From the experimental data [26], it is evident that the asters never coalesce into a single aster even after many hours, which are orders of magnitude longer than the maximum timescales of our simulations. Therefore, it remains unclear whether the heterogeneous multi-aster state is a steady state or an arrested state. It is an important theoretical question, which will help us characterize the coarsening of topological defects in active polar system and contrast it with the equilibrium systems. Specifically, it was recently shown that a spontaneous proliferation of defects into multi-aster state destroys order in 2D active polar fluids without number conservation [31]. In that context, if the multi-aster state is an arrested state, we expect the order of the flocking state to be restored at long times. Whereas if the multi-aster state is a true steady state, then the ordered state is truly metastable. For our model, understanding this question will be important to understand the coarsening kinetics. In particular, we need to confirm whether the power law relaxation to the final state is a true relaxation to the steady state. The details are important and remains to be worked out in the future.

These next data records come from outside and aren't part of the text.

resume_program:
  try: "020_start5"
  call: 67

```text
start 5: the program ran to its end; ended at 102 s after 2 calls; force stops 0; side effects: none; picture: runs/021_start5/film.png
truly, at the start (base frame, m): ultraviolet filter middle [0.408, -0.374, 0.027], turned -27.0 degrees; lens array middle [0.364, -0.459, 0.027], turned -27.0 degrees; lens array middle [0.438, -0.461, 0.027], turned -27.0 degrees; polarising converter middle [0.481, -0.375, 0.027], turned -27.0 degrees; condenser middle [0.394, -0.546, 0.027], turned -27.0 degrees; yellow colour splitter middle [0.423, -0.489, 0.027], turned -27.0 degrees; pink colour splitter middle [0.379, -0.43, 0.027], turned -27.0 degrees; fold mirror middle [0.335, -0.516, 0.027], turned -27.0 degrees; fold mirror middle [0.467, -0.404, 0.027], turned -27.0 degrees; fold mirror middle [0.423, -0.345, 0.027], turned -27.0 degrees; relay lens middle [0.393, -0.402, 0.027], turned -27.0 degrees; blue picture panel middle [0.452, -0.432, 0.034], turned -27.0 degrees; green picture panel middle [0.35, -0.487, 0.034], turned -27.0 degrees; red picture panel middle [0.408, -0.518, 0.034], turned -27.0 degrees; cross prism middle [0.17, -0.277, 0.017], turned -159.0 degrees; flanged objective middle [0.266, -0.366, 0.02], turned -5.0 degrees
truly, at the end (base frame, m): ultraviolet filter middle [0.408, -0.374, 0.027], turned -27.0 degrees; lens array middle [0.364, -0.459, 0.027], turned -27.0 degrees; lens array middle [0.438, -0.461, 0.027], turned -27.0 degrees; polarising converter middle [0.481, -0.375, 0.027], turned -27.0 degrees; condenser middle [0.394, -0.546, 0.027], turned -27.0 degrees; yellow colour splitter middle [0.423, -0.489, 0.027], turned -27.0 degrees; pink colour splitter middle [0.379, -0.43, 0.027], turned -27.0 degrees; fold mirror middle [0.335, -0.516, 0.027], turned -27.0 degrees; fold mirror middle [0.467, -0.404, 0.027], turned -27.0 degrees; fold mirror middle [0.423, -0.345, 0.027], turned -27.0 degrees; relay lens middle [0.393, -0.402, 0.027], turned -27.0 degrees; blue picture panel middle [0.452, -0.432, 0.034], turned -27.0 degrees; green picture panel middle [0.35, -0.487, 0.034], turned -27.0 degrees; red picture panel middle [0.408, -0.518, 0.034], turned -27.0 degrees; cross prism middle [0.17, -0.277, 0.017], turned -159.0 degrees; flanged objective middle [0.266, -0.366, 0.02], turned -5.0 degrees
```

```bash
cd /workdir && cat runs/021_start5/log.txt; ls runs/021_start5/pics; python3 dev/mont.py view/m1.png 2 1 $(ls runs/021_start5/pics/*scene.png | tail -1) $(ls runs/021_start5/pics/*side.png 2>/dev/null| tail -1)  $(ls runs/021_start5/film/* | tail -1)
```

Pragmatically, the distinction between an arrested metastable state and a steady state should be judged based on the relevant timescales of the problem. For a biological system, the important timescales are not the timescale to reach the final state, but the timescales of signaling, which are often much shorter than the time to relax to the final state. Similar considerations may apply even when we consider a material made out of active polar filaments, where the timescales of perturbations maybe much shorter than the relaxation timescales. As we have shown, there is excellent correspondence between experiments on actomyosin cortex and our model. Therefore, various predictions from our model, such as the phase transition in the intensity distribution, can be easily tested in existing experimental systems. The theory itself will be useful to understand general 2D active polar systems. Especially, the dynamics of multiple topological defects will prove to be useful to understand the mechanical and the rheological properties of these materials. These questions will be addressed elsewhere.